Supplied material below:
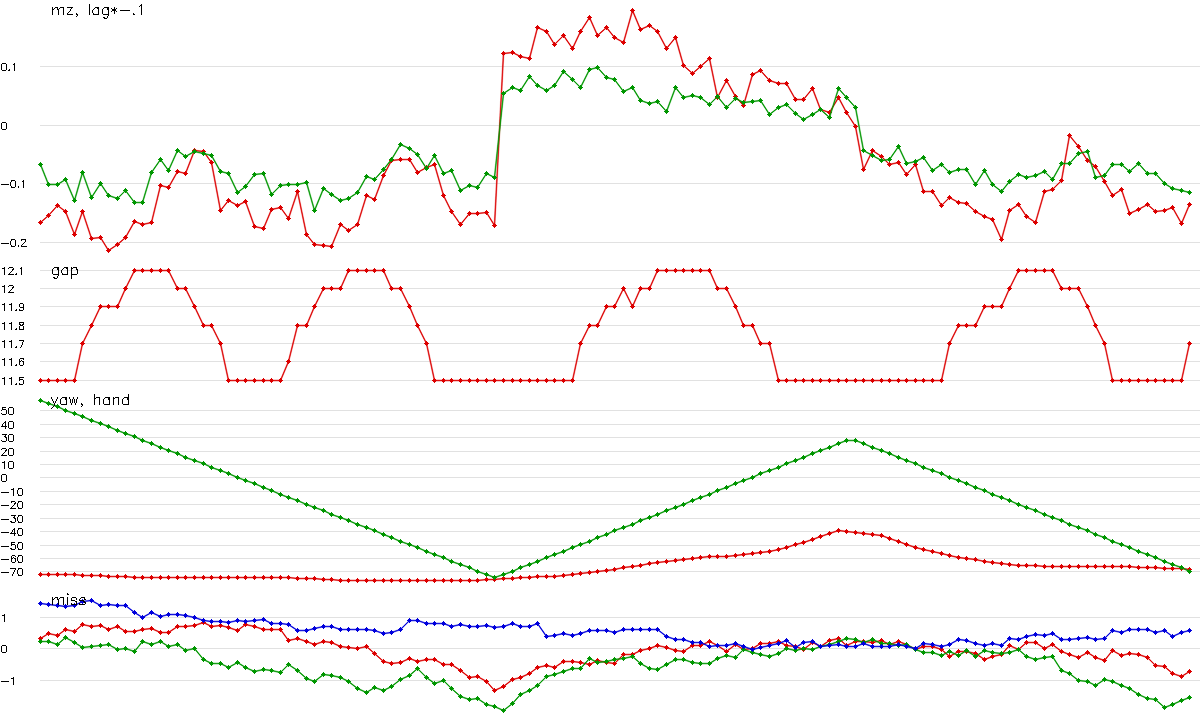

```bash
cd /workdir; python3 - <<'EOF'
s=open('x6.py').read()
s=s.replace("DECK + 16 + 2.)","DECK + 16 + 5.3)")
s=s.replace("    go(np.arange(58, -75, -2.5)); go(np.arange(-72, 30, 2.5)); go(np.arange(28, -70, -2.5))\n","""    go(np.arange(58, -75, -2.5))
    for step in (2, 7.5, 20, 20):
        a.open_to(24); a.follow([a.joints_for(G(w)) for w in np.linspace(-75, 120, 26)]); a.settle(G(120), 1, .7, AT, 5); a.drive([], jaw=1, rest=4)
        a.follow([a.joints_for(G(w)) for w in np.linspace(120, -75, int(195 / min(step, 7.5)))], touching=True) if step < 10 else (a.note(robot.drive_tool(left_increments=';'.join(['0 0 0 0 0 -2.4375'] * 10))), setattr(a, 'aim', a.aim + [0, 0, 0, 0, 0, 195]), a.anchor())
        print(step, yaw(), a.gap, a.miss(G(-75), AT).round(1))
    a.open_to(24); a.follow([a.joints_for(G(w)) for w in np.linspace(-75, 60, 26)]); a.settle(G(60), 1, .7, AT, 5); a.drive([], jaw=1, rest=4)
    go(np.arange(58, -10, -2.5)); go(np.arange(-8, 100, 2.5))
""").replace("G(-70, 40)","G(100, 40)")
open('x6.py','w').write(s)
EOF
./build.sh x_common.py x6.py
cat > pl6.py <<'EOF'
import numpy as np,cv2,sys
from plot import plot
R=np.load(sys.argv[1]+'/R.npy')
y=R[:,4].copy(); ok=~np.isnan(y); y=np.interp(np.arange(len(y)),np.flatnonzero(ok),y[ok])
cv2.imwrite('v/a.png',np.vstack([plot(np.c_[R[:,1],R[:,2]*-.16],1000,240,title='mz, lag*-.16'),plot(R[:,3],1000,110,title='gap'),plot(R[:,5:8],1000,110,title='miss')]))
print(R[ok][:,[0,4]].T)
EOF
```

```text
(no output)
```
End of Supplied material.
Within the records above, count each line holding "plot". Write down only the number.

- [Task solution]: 2